January 21, 2006

North County Times

Environmental groups protest power line proposal

By: WILLIAM FINN BENNETT - Staff Writer Two environmental groups filed a motion Friday with the state Public Utilities Commission against a proposed high-voltage transmission line from Imperial County to San Diego.

The motion, filed by the Center for Biological Diversity and the Sierra Club, charges that San Diego Gas & Electric Co. had attempted to sidestep normal utilities commission procedures in pushing for construction of the power line.

SDG&E officials have said that San Diego County desperately needs the 120-mile-long "Sunrise Powerlink" to supply electricity as the county's need for a reliable supply continues to grow.

They have also said the new 1,000-megawatt transmission line would bring clean, cheap, renewable electricity to the region via an Imperial Valley solar power plant.
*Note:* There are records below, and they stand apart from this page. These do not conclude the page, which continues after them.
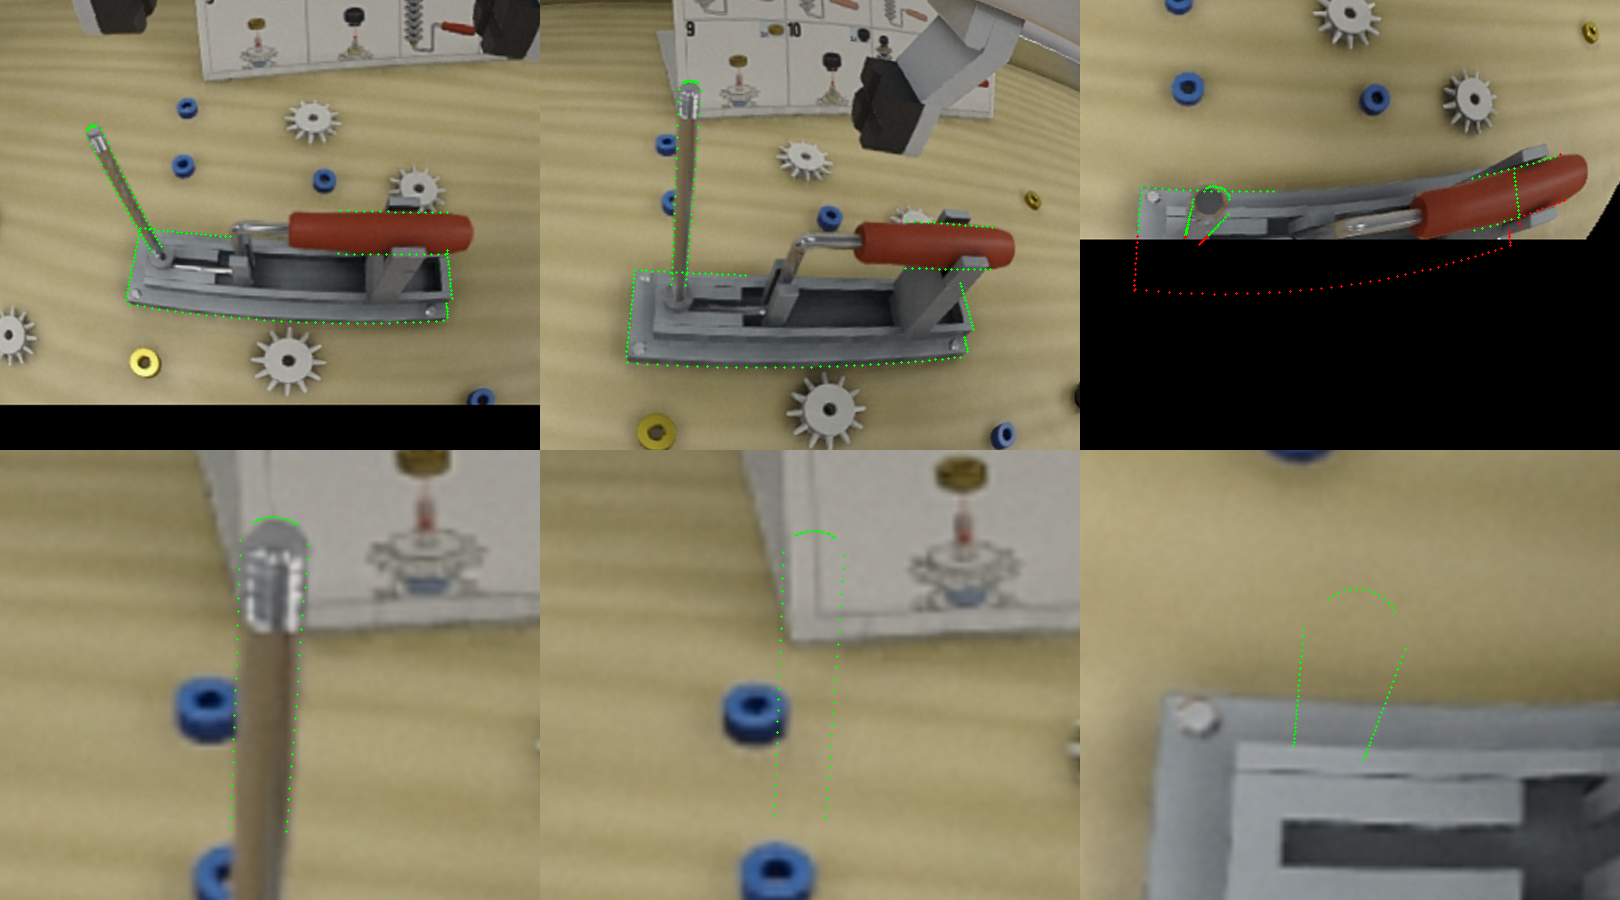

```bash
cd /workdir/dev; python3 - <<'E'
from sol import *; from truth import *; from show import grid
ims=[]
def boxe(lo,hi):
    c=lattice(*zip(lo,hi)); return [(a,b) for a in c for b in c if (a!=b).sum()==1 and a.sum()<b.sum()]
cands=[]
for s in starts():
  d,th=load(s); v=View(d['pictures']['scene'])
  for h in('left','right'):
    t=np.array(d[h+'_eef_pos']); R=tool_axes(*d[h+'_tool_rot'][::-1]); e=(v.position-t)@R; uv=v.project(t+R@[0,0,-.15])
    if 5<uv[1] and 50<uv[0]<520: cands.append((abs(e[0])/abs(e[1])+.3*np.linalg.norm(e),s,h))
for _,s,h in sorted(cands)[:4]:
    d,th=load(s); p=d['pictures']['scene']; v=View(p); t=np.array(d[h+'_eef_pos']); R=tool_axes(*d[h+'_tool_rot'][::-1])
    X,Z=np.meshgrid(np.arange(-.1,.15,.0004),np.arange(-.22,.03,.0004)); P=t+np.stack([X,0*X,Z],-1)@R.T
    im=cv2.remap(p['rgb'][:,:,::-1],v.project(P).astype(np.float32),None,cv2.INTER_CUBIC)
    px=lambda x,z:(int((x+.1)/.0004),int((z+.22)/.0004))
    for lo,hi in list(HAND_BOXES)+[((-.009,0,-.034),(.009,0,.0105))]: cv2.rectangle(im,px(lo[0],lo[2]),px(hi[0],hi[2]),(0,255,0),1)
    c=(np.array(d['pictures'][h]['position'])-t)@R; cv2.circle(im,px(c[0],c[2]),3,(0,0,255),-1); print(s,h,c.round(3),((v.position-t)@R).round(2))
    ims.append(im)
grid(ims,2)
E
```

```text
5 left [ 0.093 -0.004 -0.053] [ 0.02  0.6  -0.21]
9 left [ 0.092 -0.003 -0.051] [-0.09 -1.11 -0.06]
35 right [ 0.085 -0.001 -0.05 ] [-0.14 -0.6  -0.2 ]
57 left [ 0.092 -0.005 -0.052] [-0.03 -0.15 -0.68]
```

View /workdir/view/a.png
Each megawatt is enough to supply the energy needs of 650 households each day.

Although no specific route has been chosen, the communities of Julian, Ramona and Poway could be affected, according to three plans that have been discussed.

When SDG&E filed its application for the project in December, it asked that the commission waive a requirement that it create an initial report on the line's environmental impact on the area.

The company also asked the commission to evaluate the need for the transmission line separately from its evaluation of any specific route.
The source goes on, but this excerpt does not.